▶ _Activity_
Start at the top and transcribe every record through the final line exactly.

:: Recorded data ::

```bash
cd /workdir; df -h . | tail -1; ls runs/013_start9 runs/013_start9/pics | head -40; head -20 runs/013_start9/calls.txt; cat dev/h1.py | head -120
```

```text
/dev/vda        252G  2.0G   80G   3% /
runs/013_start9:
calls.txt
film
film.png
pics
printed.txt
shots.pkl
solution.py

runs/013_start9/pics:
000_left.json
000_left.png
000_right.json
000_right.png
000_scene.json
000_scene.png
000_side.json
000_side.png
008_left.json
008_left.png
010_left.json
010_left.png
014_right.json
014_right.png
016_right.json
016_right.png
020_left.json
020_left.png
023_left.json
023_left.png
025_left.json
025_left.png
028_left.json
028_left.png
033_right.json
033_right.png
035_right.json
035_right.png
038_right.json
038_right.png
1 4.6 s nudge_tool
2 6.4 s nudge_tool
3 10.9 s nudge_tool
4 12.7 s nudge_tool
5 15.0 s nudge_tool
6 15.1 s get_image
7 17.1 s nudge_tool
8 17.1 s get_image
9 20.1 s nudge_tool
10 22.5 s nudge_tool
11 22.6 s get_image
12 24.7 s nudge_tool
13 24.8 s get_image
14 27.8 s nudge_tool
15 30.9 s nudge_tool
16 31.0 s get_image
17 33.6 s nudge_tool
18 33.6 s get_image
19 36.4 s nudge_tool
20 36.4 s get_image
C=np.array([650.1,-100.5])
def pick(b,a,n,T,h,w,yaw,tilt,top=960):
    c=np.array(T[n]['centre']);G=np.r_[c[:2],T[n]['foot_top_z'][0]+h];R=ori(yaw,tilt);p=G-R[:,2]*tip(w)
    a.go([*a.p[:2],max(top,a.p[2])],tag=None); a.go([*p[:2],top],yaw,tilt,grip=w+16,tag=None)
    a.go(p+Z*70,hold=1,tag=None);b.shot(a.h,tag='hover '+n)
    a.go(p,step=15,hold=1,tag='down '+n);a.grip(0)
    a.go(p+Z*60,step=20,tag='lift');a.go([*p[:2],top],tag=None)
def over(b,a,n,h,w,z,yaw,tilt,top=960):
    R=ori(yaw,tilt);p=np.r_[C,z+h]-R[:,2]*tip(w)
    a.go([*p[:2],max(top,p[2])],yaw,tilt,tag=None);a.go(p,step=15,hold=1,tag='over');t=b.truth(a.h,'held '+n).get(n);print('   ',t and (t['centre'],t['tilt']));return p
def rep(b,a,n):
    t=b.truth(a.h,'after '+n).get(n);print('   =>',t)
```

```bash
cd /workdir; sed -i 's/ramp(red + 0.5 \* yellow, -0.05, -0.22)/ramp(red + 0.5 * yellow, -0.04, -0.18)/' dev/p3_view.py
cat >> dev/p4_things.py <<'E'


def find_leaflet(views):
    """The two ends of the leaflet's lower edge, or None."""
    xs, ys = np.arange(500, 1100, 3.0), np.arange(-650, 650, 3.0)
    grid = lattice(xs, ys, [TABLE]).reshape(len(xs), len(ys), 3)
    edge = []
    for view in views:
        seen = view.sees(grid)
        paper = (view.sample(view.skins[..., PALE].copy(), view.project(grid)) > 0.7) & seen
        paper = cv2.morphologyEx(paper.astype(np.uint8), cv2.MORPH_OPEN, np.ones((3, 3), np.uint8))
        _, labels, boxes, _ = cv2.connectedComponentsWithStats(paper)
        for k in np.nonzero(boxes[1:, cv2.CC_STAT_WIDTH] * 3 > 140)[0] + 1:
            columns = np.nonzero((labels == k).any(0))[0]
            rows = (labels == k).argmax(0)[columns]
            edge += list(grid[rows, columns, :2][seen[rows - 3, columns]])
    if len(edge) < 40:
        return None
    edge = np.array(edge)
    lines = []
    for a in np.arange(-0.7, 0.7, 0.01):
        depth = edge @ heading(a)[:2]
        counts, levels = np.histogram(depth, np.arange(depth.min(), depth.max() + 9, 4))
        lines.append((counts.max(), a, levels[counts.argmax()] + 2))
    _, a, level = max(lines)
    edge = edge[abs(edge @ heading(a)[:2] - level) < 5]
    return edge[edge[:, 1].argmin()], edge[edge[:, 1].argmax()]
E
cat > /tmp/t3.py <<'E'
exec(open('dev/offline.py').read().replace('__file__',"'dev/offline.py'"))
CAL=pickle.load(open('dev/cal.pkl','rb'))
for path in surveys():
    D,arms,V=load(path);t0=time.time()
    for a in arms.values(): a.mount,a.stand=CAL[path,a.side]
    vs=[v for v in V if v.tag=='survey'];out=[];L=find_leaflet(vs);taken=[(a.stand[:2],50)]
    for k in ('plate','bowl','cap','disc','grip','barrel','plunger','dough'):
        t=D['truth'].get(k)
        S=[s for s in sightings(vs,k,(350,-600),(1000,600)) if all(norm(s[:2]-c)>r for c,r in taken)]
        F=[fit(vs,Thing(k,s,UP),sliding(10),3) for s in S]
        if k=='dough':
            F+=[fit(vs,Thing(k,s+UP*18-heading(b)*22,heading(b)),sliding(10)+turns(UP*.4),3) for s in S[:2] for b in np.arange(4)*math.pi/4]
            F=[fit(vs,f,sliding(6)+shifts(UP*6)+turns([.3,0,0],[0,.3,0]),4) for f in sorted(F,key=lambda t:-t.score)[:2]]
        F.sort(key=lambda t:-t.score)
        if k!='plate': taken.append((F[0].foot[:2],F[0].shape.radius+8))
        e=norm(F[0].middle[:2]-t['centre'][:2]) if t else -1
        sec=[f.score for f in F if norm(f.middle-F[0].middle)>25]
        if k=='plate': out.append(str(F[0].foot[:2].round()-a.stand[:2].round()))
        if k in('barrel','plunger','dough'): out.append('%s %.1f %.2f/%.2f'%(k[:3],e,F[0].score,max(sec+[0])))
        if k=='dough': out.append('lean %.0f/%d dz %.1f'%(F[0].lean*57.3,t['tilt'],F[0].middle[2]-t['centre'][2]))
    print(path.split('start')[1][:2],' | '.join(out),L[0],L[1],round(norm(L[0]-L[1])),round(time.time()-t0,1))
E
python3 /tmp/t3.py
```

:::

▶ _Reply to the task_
```bash
cd /workdir; df -h . | tail -1; ls runs/013_start9 runs/013_start9/pics | head -40; head -20 runs/013_start9/calls.txt; cat dev/h1.py | head -120
```

```text
/dev/vda        252G  2.0G   80G   3% /
runs/013_start9:
calls.txt
film
film.png
pics
printed.txt
shots.pkl
solution.py

runs/013_start9/pics:
000_left.json
000_left.png
000_right.json
000_right.png
000_scene.json
000_scene.png
000_side.json
000_side.png
008_left.json
008_left.png
010_left.json
010_left.png
014_right.json
014_right.png
016_right.json
016_right.png
020_left.json
020_left.png
023_left.json
023_left.png
025_left.json
025_left.png
028_left.json
028_left.png
033_right.json
033_right.png
035_right.json
035_right.png
038_right.json
038_right.png
1 4.6 s nudge_tool
2 6.4 s nudge_tool
3 10.9 s nudge_tool
4 12.7 s nudge_tool
5 15.0 s nudge_tool
6 15.1 s get_image
7 17.1 s nudge_tool
8 17.1 s get_image
9 20.1 s nudge_tool
10 22.5 s nudge_tool
11 22.6 s get_image
12 24.7 s nudge_tool
13 24.8 s get_image
14 27.8 s nudge_tool
15 30.9 s nudge_tool
16 31.0 s get_image
17 33.6 s nudge_tool
18 33.6 s get_image
19 36.4 s nudge_tool
20 36.4 s get_image
C=np.array([650.1,-100.5])
def pick(b,a,n,T,h,w,yaw,tilt,top=960):
    c=np.array(T[n]['centre']);G=np.r_[c[:2],T[n]['foot_top_z'][0]+h];R=ori(yaw,tilt);p=G-R[:,2]*tip(w)
    a.go([*a.p[:2],max(top,a.p[2])],tag=None); a.go([*p[:2],top],yaw,tilt,grip=w+16,tag=None)
    a.go(p+Z*70,hold=1,tag=None);b.shot(a.h,tag='hover '+n)
    a.go(p,step=15,hold=1,tag='down '+n);a.grip(0)
    a.go(p+Z*60,step=20,tag='lift');a.go([*p[:2],top],tag=None)
def over(b,a,n,h,w,z,yaw,tilt,top=960):
    R=ori(yaw,tilt);p=np.r_[C,z+h]-R[:,2]*tip(w)
    a.go([*p[:2],max(top,p[2])],yaw,tilt,tag=None);a.go(p,step=15,hold=1,tag='over');t=b.truth(a.h,'held '+n).get(n);print('   ',t and (t['centre'],t['tilt']));return p
def rep(b,a,n):
    t=b.truth(a.h,'after '+n).get(n);print('   =>',t)
```

```bash
cd /workdir; sed -i 's/ramp(red + 0.5 \* yellow, -0.05, -0.22)/ramp(red + 0.5 * yellow, -0.04, -0.18)/' dev/p3_view.py
cat >> dev/p4_things.py <<'E'


def find_leaflet(views):
    """The two ends of the leaflet's lower edge, or None."""
    xs, ys = np.arange(500, 1100, 3.0), np.arange(-650, 650, 3.0)
    grid = lattice(xs, ys, [TABLE]).reshape(len(xs), len(ys), 3)
    edge = []
    for view in views:
        seen = view.sees(grid)
        paper = (view.sample(view.skins[..., PALE].copy(), view.project(grid)) > 0.7) & seen
        paper = cv2.morphologyEx(paper.astype(np.uint8), cv2.MORPH_OPEN, np.ones((3, 3), np.uint8))
        _, labels, boxes, _ = cv2.connectedComponentsWithStats(paper)
        for k in np.nonzero(boxes[1:, cv2.CC_STAT_WIDTH] * 3 > 140)[0] + 1:
            columns = np.nonzero((labels == k).any(0))[0]
            rows = (labels == k).argmax(0)[columns]
            edge += list(grid[rows, columns, :2][seen[rows - 3, columns]])
    if len(edge) < 40:
        return None
    edge = np.array(edge)
    lines = []
    for a in np.arange(-0.7, 0.7, 0.01):
        depth = edge @ heading(a)[:2]
        counts, levels = np.histogram(depth, np.arange(depth.min(), depth.max() + 9, 4))
        lines.append((counts.max(), a, levels[counts.argmax()] + 2))
    _, a, level = max(lines)
    edge = edge[abs(edge @ heading(a)[:2] - level) < 5]
    return edge[edge[:, 1].argmin()], edge[edge[:, 1].argmax()]
E
cat > /tmp/t3.py <<'E'
exec(open('dev/offline.py').read().replace('__file__',"'dev/offline.py'"))
CAL=pickle.load(open('dev/cal.pkl','rb'))
for path in surveys():
    D,arms,V=load(path);t0=time.time()
    for a in arms.values(): a.mount,a.stand=CAL[path,a.side]
    vs=[v for v in V if v.tag=='survey'];out=[];L=find_leaflet(vs);taken=[(a.stand[:2],50)]
    for k in ('plate','bowl','cap','disc','grip','barrel','plunger','dough'):
        t=D['truth'].get(k)
        S=[s for s in sightings(vs,k,(350,-600),(1000,600)) if all(norm(s[:2]-c)>r for c,r in taken)]
        F=[fit(vs,Thing(k,s,UP),sliding(10),3) for s in S]
        if k=='dough':
            F+=[fit(vs,Thing(k,s+UP*18-heading(b)*22,heading(b)),sliding(10)+turns(UP*.4),3) for s in S[:2] for b in np.arange(4)*math.pi/4]
            F=[fit(vs,f,sliding(6)+shifts(UP*6)+turns([.3,0,0],[0,.3,0]),4) for f in sorted(F,key=lambda t:-t.score)[:2]]
        F.sort(key=lambda t:-t.score)
        if k!='plate': taken.append((F[0].foot[:2],F[0].shape.radius+8))
        e=norm(F[0].middle[:2]-t['centre'][:2]) if t else -1
        sec=[f.score for f in F if norm(f.middle-F[0].middle)>25]
        if k=='plate': out.append(str(F[0].foot[:2].round()-a.stand[:2].round()))
        if k in('barrel','plunger','dough'): out.append('%s %.1f %.2f/%.2f'%(k[:3],e,F[0].score,max(sec+[0])))
        if k=='dough': out.append('lean %.0f/%d dz %.1f'%(F[0].lean*57.3,t['tilt'],F[0].middle[2]-t['centre'][2]))
    print(path.split('start')[1][:2],' | '.join(out),L[0],L[1],round(norm(L[0]-L[1])),round(time.time()-t0,1))
E
python3 /tmp/t3.py
```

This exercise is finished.